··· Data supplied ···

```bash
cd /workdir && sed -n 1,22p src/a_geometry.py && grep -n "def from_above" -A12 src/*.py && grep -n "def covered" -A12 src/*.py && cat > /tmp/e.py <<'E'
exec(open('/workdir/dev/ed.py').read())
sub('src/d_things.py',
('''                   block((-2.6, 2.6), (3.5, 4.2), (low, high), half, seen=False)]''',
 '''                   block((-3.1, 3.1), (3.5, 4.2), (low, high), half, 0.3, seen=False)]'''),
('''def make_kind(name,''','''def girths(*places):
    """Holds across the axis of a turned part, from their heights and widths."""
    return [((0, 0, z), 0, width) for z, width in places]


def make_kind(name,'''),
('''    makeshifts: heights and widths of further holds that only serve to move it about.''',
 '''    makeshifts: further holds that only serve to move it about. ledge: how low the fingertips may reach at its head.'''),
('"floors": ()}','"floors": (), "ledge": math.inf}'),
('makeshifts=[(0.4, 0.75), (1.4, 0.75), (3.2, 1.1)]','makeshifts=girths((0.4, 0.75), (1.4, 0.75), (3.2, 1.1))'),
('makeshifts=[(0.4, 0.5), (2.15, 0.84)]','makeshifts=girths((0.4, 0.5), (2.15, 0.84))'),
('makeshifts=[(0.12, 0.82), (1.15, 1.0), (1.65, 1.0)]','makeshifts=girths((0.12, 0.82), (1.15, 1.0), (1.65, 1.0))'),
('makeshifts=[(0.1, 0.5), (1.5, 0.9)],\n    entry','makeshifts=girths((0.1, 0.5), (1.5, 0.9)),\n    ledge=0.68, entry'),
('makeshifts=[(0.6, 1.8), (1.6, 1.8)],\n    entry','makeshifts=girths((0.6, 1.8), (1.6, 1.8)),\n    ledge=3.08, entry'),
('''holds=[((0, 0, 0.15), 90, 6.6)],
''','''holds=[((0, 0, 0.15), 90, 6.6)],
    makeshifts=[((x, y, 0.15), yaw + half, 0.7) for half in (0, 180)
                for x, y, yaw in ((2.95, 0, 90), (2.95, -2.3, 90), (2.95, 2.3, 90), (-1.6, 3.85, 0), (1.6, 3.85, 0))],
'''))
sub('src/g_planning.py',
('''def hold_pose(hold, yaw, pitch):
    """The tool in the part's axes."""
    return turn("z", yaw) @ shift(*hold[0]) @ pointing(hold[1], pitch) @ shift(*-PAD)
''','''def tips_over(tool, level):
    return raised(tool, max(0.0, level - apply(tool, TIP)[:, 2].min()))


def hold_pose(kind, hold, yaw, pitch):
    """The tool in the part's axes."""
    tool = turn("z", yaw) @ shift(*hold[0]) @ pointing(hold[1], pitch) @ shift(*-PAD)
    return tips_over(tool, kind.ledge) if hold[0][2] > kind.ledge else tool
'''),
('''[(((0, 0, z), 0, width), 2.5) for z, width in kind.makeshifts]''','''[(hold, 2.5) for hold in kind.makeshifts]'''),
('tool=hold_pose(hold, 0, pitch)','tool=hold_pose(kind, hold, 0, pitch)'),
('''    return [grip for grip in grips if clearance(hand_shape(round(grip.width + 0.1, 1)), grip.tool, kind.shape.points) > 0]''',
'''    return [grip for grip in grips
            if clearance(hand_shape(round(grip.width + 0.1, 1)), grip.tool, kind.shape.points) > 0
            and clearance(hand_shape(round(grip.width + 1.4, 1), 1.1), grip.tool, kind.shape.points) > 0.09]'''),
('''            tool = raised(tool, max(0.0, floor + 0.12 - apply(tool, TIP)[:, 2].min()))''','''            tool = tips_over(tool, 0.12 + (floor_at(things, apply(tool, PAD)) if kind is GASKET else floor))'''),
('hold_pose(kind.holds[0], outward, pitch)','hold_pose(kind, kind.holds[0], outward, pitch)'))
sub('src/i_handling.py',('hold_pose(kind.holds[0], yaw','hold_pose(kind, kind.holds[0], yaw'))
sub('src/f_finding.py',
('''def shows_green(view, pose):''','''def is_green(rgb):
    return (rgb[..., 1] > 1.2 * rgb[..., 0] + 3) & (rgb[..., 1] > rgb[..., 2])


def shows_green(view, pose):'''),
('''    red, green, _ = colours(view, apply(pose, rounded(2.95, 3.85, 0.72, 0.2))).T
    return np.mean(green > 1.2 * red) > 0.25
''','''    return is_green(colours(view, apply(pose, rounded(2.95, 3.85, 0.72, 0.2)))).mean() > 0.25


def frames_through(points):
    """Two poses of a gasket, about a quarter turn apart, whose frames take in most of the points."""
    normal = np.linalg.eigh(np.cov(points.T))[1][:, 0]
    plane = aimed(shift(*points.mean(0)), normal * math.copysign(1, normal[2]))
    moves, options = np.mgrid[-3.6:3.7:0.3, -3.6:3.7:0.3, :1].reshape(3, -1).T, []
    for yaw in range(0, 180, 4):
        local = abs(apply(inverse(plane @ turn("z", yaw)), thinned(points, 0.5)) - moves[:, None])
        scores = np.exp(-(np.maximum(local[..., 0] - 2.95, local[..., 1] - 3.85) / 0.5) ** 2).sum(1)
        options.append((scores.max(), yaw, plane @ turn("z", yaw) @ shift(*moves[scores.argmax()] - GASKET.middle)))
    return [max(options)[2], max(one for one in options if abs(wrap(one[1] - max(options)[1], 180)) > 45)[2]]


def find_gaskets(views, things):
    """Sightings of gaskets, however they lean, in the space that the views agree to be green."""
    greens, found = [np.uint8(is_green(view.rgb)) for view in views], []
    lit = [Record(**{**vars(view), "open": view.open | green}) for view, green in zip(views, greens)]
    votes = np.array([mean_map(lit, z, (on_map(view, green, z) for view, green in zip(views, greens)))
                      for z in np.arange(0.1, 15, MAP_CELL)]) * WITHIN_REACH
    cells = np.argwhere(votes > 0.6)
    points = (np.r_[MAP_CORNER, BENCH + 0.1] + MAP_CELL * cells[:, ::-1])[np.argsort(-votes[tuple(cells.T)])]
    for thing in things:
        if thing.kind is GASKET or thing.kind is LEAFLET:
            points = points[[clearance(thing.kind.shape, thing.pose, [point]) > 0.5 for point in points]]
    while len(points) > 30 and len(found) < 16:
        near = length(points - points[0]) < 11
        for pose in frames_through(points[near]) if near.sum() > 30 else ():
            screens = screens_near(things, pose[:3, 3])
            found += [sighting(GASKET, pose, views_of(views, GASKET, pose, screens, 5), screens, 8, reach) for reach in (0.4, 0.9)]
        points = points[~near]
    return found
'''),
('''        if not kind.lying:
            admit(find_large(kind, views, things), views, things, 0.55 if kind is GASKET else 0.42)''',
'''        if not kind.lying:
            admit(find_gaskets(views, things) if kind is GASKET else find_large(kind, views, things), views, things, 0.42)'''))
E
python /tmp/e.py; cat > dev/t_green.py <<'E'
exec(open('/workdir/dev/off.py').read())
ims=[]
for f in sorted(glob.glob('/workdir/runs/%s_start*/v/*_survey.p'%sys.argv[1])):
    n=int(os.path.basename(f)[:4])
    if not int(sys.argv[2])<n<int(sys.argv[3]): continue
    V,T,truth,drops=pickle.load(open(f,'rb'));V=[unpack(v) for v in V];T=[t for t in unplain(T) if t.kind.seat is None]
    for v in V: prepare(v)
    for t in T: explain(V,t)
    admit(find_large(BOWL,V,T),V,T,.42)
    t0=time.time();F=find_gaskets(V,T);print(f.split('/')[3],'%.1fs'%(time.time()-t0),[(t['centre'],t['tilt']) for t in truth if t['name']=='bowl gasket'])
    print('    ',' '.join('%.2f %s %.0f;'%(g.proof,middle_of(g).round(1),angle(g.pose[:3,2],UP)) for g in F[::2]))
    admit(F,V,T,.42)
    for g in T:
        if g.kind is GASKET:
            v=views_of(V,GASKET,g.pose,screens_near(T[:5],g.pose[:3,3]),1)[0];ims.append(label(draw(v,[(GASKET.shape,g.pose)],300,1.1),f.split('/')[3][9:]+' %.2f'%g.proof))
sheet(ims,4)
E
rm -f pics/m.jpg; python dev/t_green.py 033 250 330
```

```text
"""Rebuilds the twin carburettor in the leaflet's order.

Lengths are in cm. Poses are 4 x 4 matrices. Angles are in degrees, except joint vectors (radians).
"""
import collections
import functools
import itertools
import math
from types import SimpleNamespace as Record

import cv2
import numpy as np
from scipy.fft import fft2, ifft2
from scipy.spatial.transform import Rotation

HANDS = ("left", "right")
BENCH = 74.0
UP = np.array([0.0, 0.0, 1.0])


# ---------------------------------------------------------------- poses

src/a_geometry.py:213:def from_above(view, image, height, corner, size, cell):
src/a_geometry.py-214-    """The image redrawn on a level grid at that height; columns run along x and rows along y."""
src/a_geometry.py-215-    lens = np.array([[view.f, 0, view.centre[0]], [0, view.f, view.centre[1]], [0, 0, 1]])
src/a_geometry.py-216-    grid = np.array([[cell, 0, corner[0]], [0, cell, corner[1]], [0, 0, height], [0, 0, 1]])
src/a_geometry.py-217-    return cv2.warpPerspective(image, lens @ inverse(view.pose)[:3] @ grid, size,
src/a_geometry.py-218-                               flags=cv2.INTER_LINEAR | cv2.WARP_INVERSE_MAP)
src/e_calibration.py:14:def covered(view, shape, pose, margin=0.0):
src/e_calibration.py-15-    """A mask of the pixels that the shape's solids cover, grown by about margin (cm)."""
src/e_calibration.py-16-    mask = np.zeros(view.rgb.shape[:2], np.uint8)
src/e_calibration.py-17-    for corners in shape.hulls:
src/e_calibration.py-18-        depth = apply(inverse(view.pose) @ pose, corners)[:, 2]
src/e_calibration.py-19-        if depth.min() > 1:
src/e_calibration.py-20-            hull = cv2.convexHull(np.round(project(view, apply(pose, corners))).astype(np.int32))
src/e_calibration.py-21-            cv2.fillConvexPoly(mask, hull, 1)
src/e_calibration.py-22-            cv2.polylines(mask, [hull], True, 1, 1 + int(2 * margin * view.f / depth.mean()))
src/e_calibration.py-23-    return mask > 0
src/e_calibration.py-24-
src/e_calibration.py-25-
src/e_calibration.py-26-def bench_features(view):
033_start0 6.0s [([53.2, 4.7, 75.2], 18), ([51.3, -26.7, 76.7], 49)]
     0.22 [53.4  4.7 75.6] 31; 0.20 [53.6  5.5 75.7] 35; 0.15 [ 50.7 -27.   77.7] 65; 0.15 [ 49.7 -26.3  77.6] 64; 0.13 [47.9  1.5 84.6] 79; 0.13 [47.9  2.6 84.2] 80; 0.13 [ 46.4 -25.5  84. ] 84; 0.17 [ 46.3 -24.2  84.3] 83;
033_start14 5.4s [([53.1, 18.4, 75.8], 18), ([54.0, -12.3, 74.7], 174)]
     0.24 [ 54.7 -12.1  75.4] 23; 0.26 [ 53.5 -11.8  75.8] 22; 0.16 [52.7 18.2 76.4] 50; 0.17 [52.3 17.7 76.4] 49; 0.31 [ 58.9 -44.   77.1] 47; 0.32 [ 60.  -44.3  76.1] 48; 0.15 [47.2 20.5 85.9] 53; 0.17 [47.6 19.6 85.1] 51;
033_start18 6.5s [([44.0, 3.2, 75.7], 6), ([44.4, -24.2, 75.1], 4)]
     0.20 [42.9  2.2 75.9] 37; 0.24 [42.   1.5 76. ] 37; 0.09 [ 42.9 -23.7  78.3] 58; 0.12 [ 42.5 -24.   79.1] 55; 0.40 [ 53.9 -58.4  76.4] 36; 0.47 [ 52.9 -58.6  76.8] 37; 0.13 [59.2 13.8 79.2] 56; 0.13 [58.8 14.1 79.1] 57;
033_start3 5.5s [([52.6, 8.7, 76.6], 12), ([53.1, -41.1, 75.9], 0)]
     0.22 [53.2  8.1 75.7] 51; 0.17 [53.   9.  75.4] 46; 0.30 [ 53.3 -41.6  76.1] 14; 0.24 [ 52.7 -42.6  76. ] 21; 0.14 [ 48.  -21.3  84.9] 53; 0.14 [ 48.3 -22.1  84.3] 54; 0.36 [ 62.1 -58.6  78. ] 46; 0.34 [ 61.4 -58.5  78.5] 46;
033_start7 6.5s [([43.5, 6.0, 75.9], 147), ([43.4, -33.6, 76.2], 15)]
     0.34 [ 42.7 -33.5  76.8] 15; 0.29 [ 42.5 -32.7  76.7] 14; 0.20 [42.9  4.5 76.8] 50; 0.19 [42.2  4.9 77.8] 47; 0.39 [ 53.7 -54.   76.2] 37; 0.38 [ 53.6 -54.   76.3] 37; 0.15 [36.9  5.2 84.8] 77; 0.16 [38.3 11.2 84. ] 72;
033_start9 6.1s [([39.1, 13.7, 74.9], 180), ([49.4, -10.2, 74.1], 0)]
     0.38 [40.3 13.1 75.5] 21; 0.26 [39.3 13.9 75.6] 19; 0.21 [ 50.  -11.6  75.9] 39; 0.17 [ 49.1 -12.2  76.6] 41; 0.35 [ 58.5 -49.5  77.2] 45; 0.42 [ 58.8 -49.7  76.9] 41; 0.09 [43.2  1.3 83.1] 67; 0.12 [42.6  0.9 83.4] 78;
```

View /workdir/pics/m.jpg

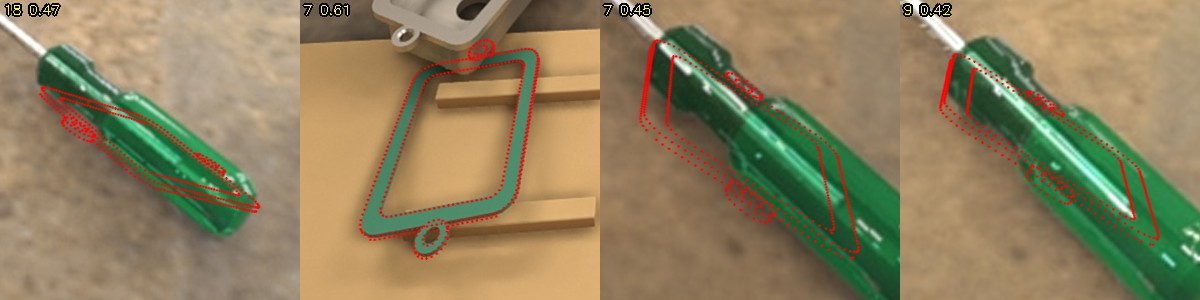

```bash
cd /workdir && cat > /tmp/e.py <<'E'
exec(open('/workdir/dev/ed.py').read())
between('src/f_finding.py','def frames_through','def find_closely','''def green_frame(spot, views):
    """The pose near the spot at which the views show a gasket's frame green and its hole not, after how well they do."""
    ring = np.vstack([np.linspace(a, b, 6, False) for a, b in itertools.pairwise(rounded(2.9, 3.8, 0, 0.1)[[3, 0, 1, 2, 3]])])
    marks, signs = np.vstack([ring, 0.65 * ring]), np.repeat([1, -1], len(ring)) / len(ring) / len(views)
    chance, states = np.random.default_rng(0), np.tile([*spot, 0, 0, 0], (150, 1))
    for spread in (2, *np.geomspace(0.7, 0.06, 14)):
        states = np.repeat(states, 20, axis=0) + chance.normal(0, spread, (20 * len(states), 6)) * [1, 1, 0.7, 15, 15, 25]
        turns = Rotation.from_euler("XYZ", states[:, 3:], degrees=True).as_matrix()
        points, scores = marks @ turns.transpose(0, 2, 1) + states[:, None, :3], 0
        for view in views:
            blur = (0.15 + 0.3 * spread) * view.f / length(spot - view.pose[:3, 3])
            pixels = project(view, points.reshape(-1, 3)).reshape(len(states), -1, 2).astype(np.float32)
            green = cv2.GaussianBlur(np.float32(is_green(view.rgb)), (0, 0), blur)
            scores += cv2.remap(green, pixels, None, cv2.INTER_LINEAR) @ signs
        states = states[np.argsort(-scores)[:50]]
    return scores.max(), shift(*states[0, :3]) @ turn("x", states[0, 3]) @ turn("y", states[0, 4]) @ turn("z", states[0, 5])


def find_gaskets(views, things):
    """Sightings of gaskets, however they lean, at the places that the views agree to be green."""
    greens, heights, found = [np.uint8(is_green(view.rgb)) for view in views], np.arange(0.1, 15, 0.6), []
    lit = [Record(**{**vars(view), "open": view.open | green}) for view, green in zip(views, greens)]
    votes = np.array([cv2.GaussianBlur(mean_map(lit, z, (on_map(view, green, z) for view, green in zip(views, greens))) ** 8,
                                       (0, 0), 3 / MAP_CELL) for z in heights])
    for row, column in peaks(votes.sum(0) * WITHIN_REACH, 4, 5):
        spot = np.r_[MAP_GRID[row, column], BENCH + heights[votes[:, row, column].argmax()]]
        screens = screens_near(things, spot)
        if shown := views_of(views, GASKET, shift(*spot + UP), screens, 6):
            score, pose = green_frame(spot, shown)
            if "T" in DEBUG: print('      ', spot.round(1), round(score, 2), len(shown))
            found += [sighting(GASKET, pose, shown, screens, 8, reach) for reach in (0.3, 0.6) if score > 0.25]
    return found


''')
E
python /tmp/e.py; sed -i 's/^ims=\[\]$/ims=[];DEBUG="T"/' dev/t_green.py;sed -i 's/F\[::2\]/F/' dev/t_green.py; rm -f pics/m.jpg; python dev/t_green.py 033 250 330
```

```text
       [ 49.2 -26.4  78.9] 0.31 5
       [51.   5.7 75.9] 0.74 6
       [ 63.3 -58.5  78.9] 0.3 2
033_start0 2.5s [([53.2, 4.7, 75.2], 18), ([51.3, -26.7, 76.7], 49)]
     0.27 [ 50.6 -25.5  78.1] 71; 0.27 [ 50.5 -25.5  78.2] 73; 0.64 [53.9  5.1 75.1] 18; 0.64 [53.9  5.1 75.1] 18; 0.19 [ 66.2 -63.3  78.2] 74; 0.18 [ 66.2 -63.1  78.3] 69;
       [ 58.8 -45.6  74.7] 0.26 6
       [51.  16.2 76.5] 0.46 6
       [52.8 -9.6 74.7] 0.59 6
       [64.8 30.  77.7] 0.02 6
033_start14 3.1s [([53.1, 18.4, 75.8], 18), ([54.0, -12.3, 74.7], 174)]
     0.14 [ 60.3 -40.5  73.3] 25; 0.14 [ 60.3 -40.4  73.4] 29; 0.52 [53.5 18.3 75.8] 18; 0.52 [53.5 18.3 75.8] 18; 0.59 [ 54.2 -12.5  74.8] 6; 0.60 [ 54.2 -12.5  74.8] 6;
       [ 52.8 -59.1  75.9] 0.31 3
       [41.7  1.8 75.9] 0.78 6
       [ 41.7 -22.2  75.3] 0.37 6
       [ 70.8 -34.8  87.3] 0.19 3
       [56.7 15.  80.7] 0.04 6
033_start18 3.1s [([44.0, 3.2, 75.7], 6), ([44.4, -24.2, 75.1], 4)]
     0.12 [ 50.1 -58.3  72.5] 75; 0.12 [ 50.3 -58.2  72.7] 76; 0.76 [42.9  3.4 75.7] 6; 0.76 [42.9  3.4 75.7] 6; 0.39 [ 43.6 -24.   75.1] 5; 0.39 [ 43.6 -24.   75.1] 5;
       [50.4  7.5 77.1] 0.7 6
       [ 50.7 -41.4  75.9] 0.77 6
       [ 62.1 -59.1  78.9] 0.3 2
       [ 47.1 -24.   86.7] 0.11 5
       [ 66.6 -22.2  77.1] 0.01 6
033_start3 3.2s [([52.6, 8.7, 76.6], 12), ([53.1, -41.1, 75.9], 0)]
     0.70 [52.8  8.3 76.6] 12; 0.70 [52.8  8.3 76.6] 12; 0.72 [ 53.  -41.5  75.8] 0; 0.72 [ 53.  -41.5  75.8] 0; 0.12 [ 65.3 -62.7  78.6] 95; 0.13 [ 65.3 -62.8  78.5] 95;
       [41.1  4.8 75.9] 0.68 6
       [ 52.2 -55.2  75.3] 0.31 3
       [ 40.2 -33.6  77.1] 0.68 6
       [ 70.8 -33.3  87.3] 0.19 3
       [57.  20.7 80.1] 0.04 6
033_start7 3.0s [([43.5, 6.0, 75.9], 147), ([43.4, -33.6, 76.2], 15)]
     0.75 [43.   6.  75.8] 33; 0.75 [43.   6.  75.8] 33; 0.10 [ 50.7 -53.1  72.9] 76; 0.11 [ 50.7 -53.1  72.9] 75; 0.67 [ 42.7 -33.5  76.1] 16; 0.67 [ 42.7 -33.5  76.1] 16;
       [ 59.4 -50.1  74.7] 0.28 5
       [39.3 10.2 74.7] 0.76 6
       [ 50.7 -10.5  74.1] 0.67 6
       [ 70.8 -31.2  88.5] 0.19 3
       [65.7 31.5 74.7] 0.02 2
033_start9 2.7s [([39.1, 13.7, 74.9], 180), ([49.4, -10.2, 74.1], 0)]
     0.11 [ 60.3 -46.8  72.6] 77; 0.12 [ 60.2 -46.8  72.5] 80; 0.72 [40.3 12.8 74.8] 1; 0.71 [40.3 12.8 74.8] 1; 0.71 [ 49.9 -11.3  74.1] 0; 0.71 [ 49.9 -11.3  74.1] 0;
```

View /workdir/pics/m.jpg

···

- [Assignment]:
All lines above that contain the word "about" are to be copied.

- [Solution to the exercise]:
('''    makeshifts: heights and widths of further holds that only serve to move it about.''',
 '''    makeshifts: further holds that only serve to move it about. ledge: how low the fingertips may reach at its head.'''),
    """Two poses of a gasket, about a quarter turn apart, whose frames take in most of the points."""
src/e_calibration.py-15-    """A mask of the pixels that the shape's solids cover, grown by about margin (cm)."""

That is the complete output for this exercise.